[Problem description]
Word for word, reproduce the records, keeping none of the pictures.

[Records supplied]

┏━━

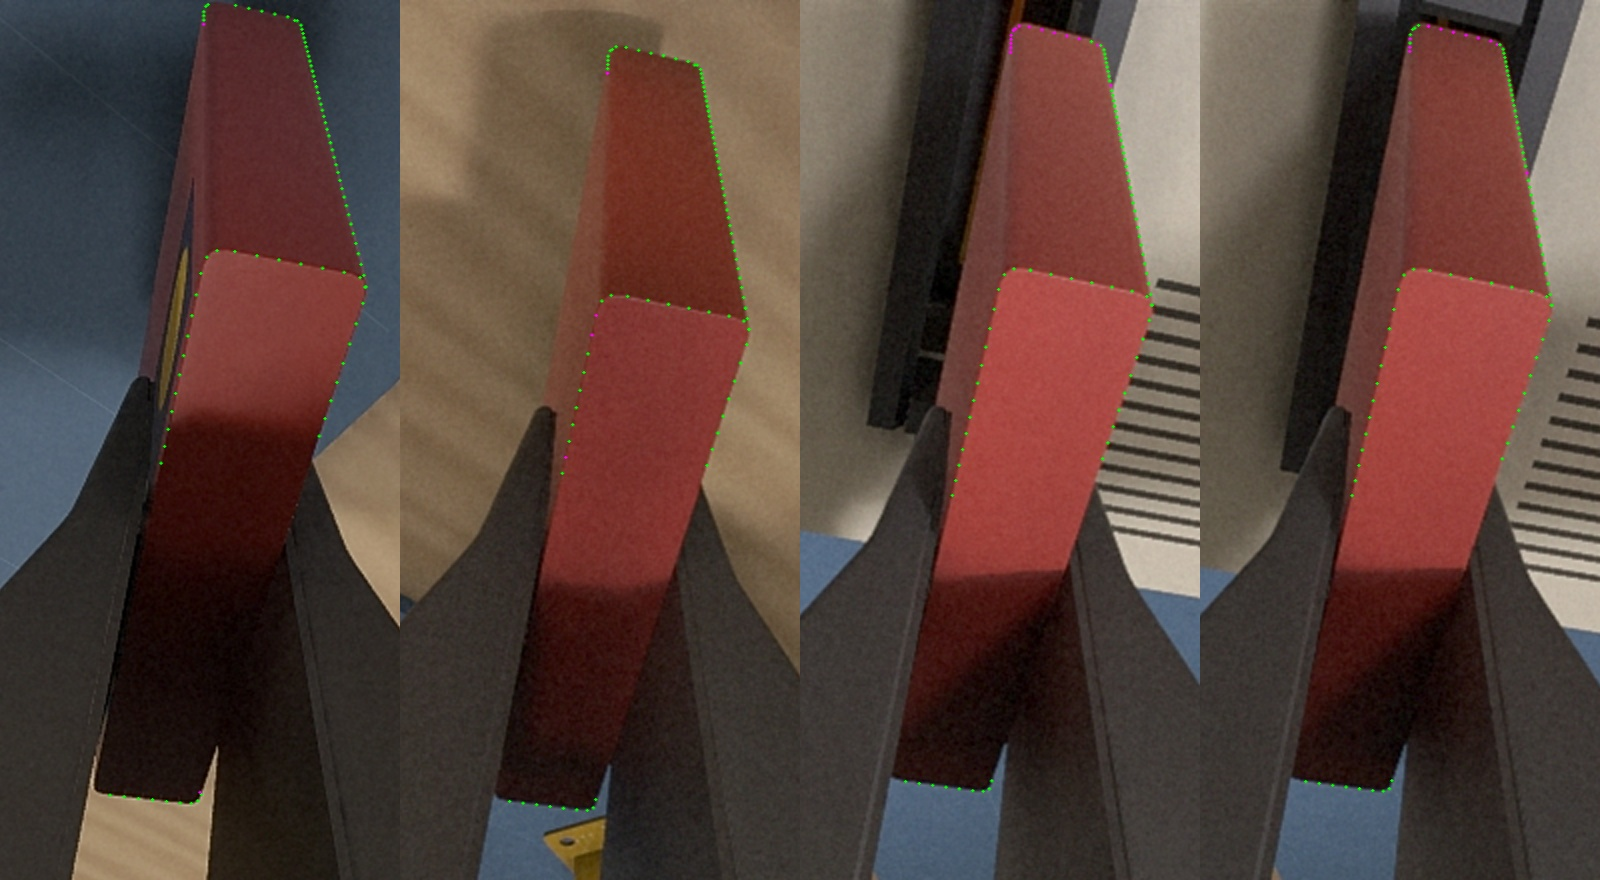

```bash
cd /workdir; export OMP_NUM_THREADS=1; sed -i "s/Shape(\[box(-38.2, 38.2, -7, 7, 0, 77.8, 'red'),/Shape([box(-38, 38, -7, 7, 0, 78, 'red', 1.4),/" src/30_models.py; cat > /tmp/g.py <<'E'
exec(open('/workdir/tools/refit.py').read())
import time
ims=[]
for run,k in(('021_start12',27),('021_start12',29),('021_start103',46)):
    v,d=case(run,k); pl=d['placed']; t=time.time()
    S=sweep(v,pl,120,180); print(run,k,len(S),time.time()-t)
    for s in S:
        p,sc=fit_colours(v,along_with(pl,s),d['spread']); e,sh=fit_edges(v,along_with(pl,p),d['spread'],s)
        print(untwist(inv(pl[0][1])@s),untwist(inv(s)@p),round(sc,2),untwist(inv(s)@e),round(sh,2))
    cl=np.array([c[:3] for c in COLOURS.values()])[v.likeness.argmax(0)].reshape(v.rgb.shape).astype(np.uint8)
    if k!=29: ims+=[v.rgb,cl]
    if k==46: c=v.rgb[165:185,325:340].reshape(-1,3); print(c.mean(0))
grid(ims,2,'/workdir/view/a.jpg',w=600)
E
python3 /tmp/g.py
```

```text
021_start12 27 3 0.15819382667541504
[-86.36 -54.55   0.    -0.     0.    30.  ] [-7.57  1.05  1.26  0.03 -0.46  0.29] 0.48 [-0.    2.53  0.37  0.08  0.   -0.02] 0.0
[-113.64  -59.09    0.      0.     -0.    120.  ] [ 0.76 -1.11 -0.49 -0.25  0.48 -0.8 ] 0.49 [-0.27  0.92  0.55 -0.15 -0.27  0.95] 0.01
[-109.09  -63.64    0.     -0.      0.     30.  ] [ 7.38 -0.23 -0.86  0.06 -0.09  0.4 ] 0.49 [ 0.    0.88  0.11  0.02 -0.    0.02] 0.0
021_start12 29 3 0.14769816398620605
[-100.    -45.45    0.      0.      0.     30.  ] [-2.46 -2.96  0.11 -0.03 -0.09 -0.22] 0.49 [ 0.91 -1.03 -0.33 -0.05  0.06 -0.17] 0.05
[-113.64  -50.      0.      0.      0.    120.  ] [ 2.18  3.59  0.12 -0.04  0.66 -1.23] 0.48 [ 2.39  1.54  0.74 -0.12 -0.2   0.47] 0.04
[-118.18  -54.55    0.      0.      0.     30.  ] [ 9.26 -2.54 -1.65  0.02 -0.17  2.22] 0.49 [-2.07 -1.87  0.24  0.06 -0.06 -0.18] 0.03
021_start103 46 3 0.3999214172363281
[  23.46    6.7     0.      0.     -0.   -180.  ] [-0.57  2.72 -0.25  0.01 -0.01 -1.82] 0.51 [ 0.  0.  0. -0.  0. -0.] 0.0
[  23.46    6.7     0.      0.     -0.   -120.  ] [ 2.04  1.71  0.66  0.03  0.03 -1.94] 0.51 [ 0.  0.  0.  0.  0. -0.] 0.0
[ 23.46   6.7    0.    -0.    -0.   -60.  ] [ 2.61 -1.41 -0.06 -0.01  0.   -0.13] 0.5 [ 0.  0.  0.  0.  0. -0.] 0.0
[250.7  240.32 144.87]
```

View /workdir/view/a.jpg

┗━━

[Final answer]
```bash
cd /workdir; export OMP_NUM_THREADS=1; sed -i "s/Shape(\[box(-38.2, 38.2, -7, 7, 0, 77.8, 'red'),/Shape([box(-38, 38, -7, 7, 0, 78, 'red', 1.4),/" src/30_models.py; cat > /tmp/g.py <<'E'
exec(open('/workdir/tools/refit.py').read())
import time
ims=[]
for run,k in(('021_start12',27),('021_start12',29),('021_start103',46)):
    v,d=case(run,k); pl=d['placed']; t=time.time()
    S=sweep(v,pl,120,180); print(run,k,len(S),time.time()-t)
    for s in S:
        p,sc=fit_colours(v,along_with(pl,s),d['spread']); e,sh=fit_edges(v,along_with(pl,p),d['spread'],s)
        print(untwist(inv(pl[0][1])@s),untwist(inv(s)@p),round(sc,2),untwist(inv(s)@e),round(sh,2))
    cl=np.array([c[:3] for c in COLOURS.values()])[v.likeness.argmax(0)].reshape(v.rgb.shape).astype(np.uint8)
    if k!=29: ims+=[v.rgb,cl]
    if k==46: c=v.rgb[165:185,325:340].reshape(-1,3); print(c.mean(0))
grid(ims,2,'/workdir/view/a.jpg',w=600)
E
python3 /tmp/g.py
```

```text
021_start12 27 3 0.15819382667541504
[-86.36 -54.55   0.    -0.     0.    30.  ] [-7.57  1.05  1.26  0.03 -0.46  0.29] 0.48 [-0.    2.53  0.37  0.08  0.   -0.02] 0.0
[-113.64  -59.09    0.      0.     -0.    120.  ] [ 0.76 -1.11 -0.49 -0.25  0.48 -0.8 ] 0.49 [-0.27  0.92  0.55 -0.15 -0.27  0.95] 0.01
[-109.09  -63.64    0.     -0.      0.     30.  ] [ 7.38 -0.23 -0.86  0.06 -0.09  0.4 ] 0.49 [ 0.    0.88  0.11  0.02 -0.    0.02] 0.0
021_start12 29 3 0.14769816398620605
[-100.    -45.45    0.      0.      0.     30.  ] [-2.46 -2.96  0.11 -0.03 -0.09 -0.22] 0.49 [ 0.91 -1.03 -0.33 -0.05  0.06 -0.17] 0.05
[-113.64  -50.      0.      0.      0.    120.  ] [ 2.18  3.59  0.12 -0.04  0.66 -1.23] 0.48 [ 2.39  1.54  0.74 -0.12 -0.2   0.47] 0.04
[-118.18  -54.55    0.      0.      0.     30.  ] [ 9.26 -2.54 -1.65  0.02 -0.17  2.22] 0.49 [-2.07 -1.87  0.24  0.06 -0.06 -0.18] 0.03
021_start103 46 3 0.3999214172363281
[  23.46    6.7     0.      0.     -0.   -180.  ] [-0.57  2.72 -0.25  0.01 -0.01 -1.82] 0.51 [ 0.  0.  0. -0.  0. -0.] 0.0
[  23.46    6.7     0.      0.     -0.   -120.  ] [ 2.04  1.71  0.66  0.03  0.03 -1.94] 0.51 [ 0.  0.  0.  0.  0. -0.] 0.0
[ 23.46   6.7    0.    -0.    -0.   -60.  ] [ 2.61 -1.41 -0.06 -0.01  0.   -0.13] 0.5 [ 0.  0.  0.  0.  0. -0.] 0.0
[250.7  240.32 144.87]
```

View /workdir/view/a.jpg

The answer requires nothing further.